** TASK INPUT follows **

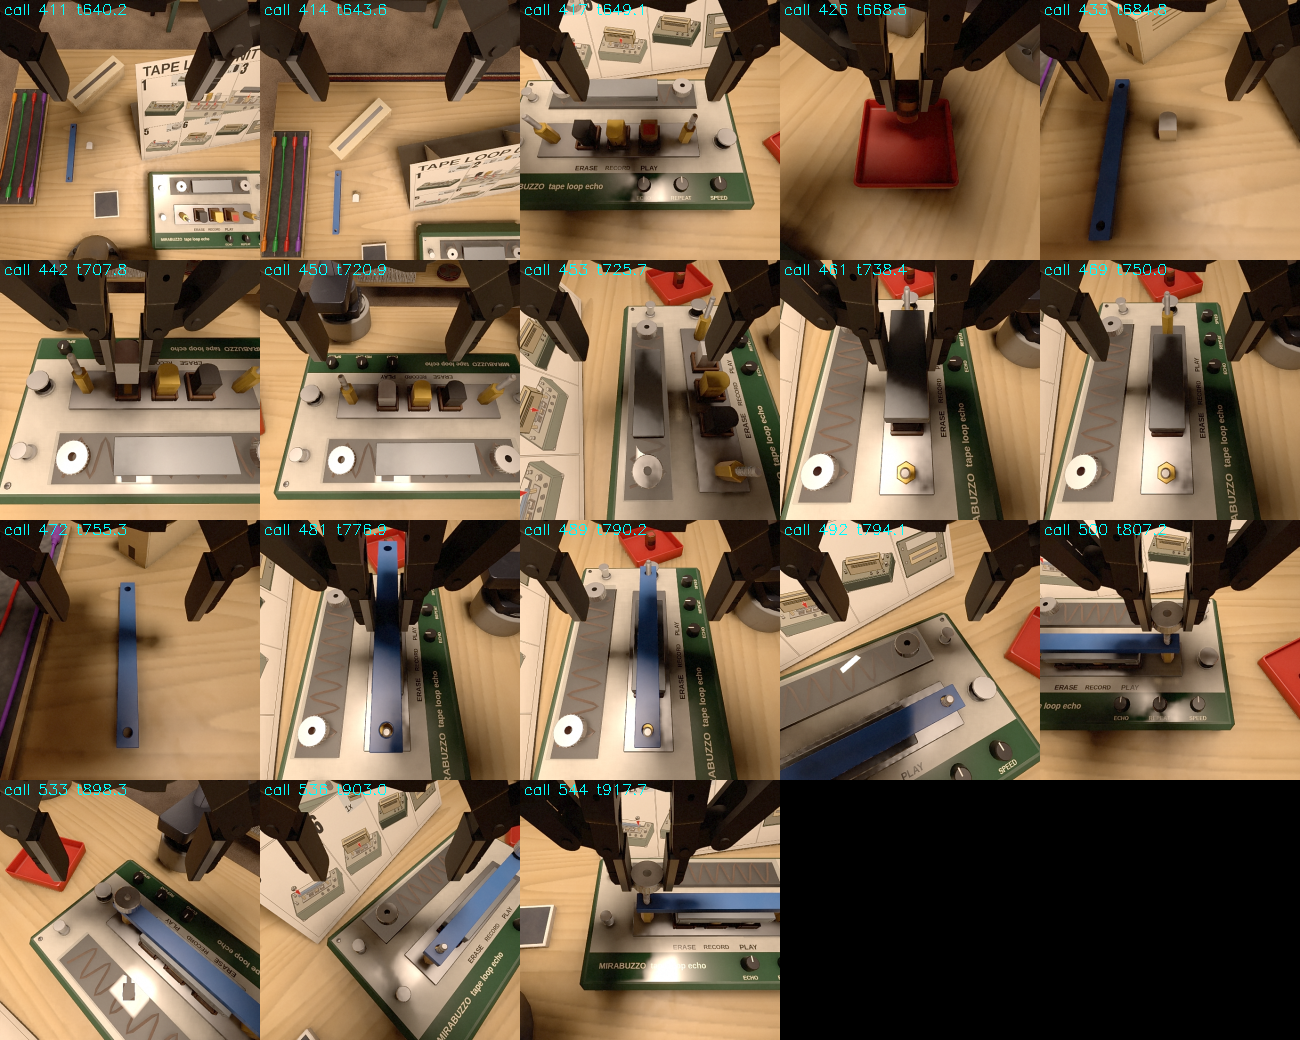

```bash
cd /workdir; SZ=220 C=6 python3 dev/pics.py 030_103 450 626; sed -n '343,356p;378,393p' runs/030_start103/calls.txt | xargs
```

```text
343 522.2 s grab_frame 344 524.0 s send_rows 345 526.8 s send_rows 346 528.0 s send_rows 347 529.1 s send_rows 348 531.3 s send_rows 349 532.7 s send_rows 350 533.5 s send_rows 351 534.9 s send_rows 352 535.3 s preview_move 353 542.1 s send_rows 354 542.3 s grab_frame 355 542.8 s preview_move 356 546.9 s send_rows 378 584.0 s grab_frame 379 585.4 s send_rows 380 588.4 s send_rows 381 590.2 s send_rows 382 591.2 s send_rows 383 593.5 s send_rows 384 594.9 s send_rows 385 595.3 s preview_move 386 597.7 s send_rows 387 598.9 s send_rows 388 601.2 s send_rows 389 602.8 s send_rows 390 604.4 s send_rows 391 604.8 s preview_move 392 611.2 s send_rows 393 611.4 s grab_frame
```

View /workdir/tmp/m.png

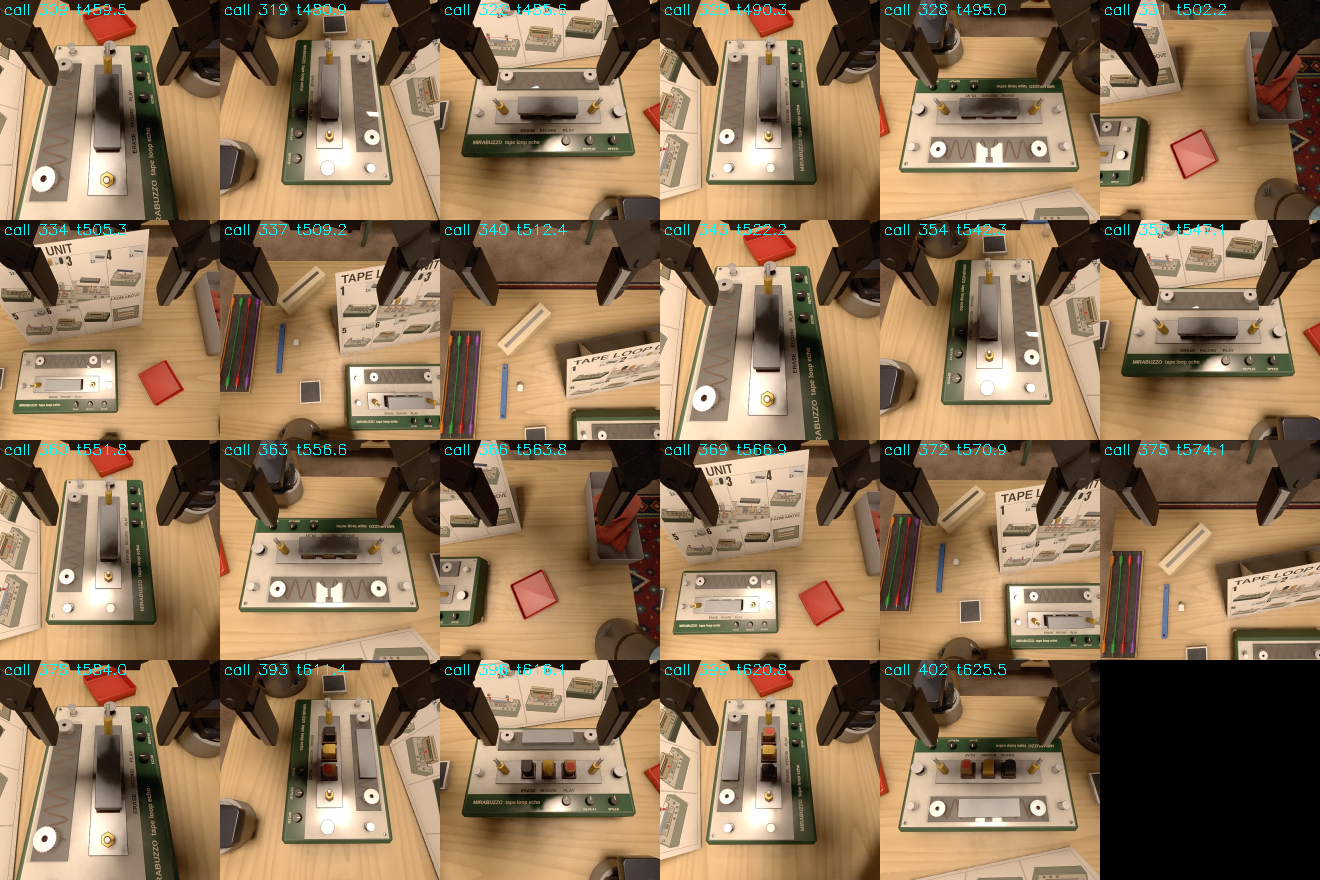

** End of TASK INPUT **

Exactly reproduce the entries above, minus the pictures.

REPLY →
```bash
cd /workdir; SZ=220 C=6 python3 dev/pics.py 030_103 450 626; sed -n '343,356p;378,393p' runs/030_start103/calls.txt | xargs
```

```text
343 522.2 s grab_frame 344 524.0 s send_rows 345 526.8 s send_rows 346 528.0 s send_rows 347 529.1 s send_rows 348 531.3 s send_rows 349 532.7 s send_rows 350 533.5 s send_rows 351 534.9 s send_rows 352 535.3 s preview_move 353 542.1 s send_rows 354 542.3 s grab_frame 355 542.8 s preview_move 356 546.9 s send_rows 378 584.0 s grab_frame 379 585.4 s send_rows 380 588.4 s send_rows 381 590.2 s send_rows 382 591.2 s send_rows 383 593.5 s send_rows 384 594.9 s send_rows 385 595.3 s preview_move 386 597.7 s send_rows 387 598.9 s send_rows 388 601.2 s send_rows 389 602.8 s send_rows 390 604.4 s send_rows 391 604.8 s preview_move 392 611.2 s send_rows 393 611.4 s grab_frame
```

View /workdir/tmp/m.png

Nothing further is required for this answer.